Every day a voice announces the days remaining before transformation and then routine activities fill the rest of the day. Singles eat alone, exercise alone and most importantly have to hunt in the evening. The more loners you catch, the more your stay is extended. The newcomer finds last hope in the face of a heartless woman (Angeliki Papoulia), who happens to be the best hunter. But as things evolve in their staged relationship, the loner is forced to escape the hotel and run into the forest, where he joins a secret community of loner escapees, led by a young unscrupulous woman (Lea Seydoux). 

In his fourth film, Lanthimos empowers the female presence - the hotel manager, the cold-hearted woman and the group leader - they are all granted an authoritarian, even dictatorial positions eliminating the male presence and becoming rule-setters. 

The Lobster is essentially a film about love and affection. It is not of great importance if affection is a greater form of love, a sub-part of it or the other way around. All characters share the same advantage, that is at the same time their ultimate weakness. They are enjoying solitude and are given the chance to redesign their life in a limited time frame. But ultimately, do they need companionship? Is this a burden or a salvation? 
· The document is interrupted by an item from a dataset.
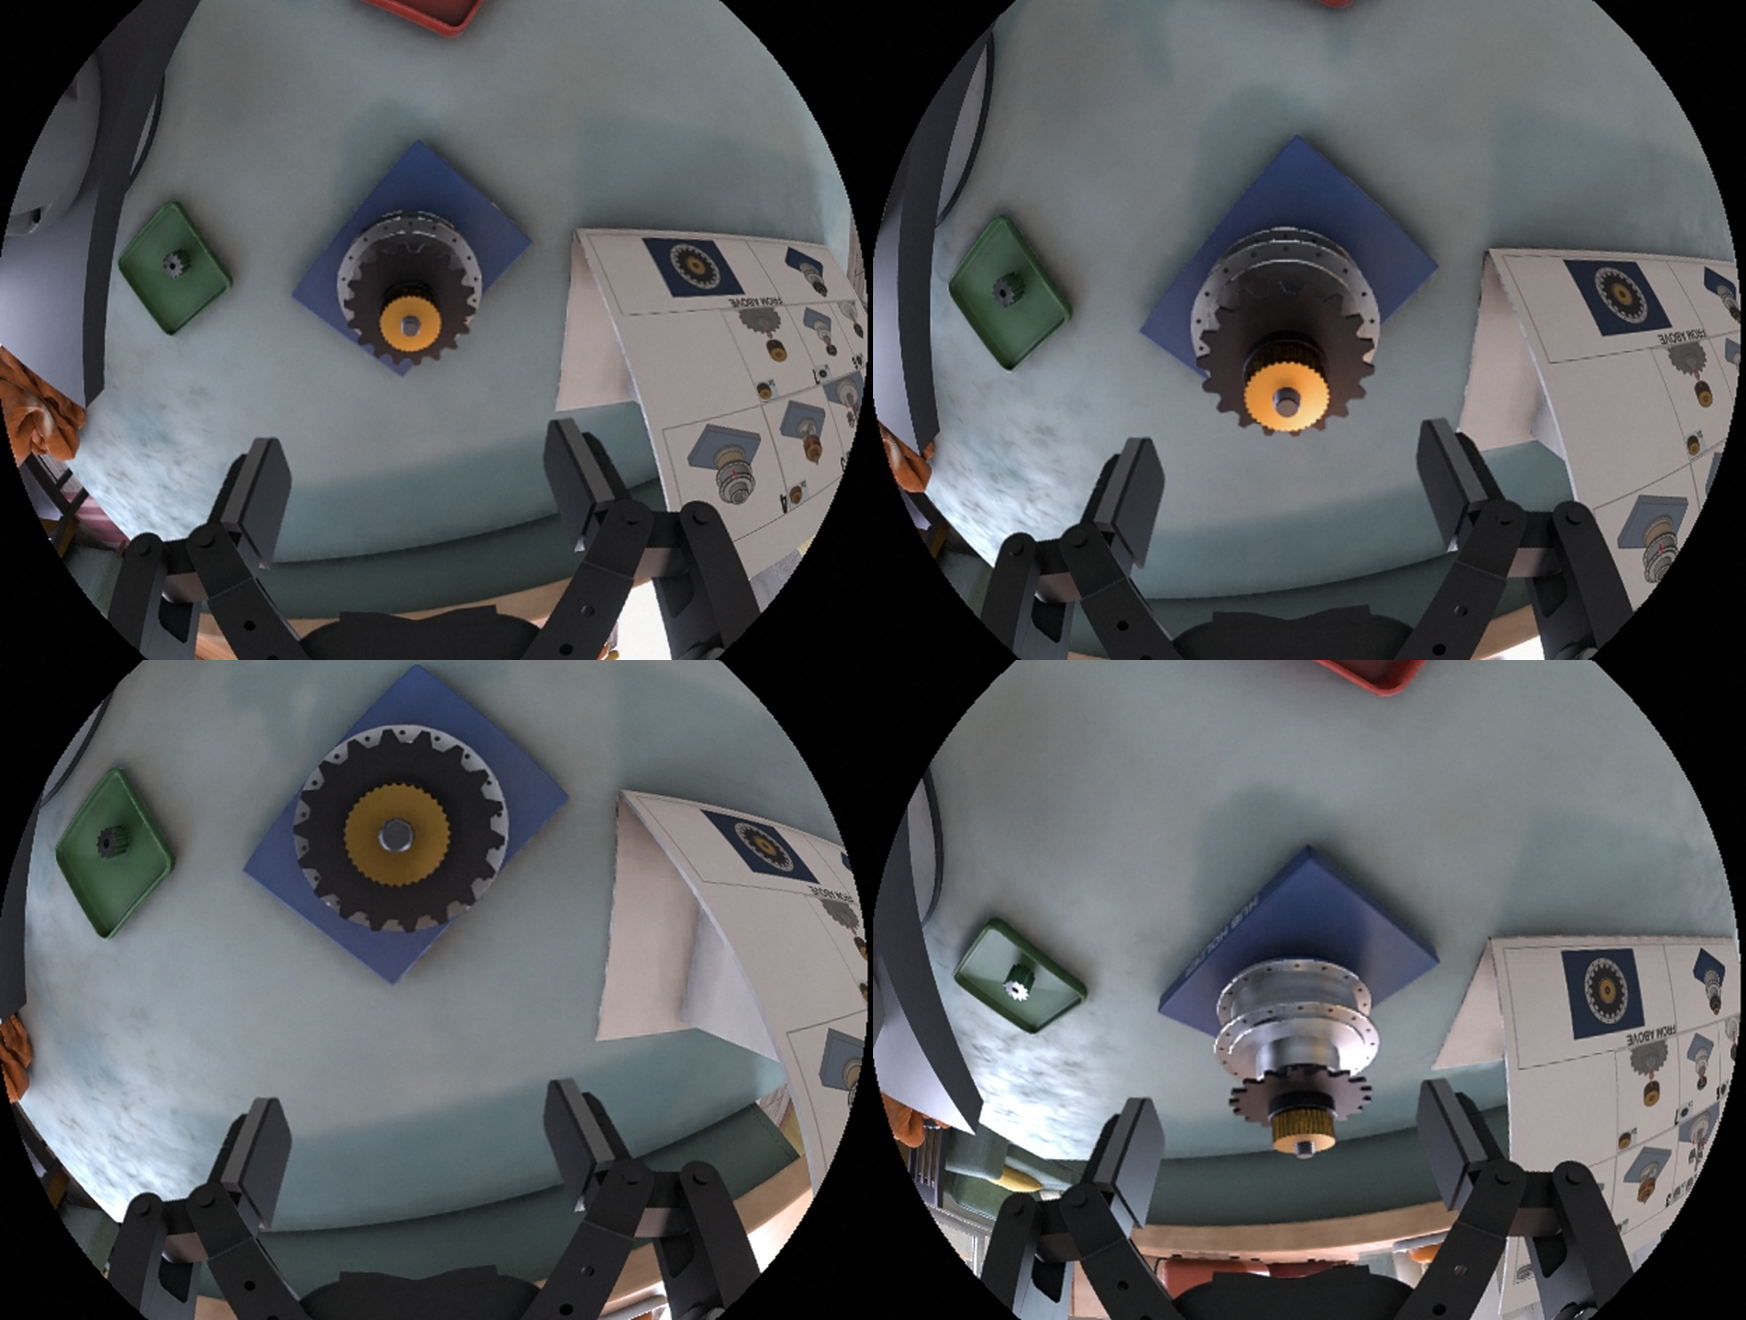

When the loner joins the secret community in the forest, he is challenged again. As opposed to the resort, he is now required to restrain from any contact with other loners, for the sake of remaining single forever. After meeting one of the female members of the community (Rachel Weisz), their occasional visits to the town as a couple generate emotions that were for both deeply suppressed and forgotten. 

The Lobster is perhaps the most moving film the Greek director has made so far. Recreationally original, the characters are mirrors of each one of us, Orwellian in their core but yet so functionally engaging. Combined with captivating landscapes from the Irish countryside and an excitatory sound mixed with melancholic greek classics they make Lanthimosimaginary dystopia so disturbingly inviting.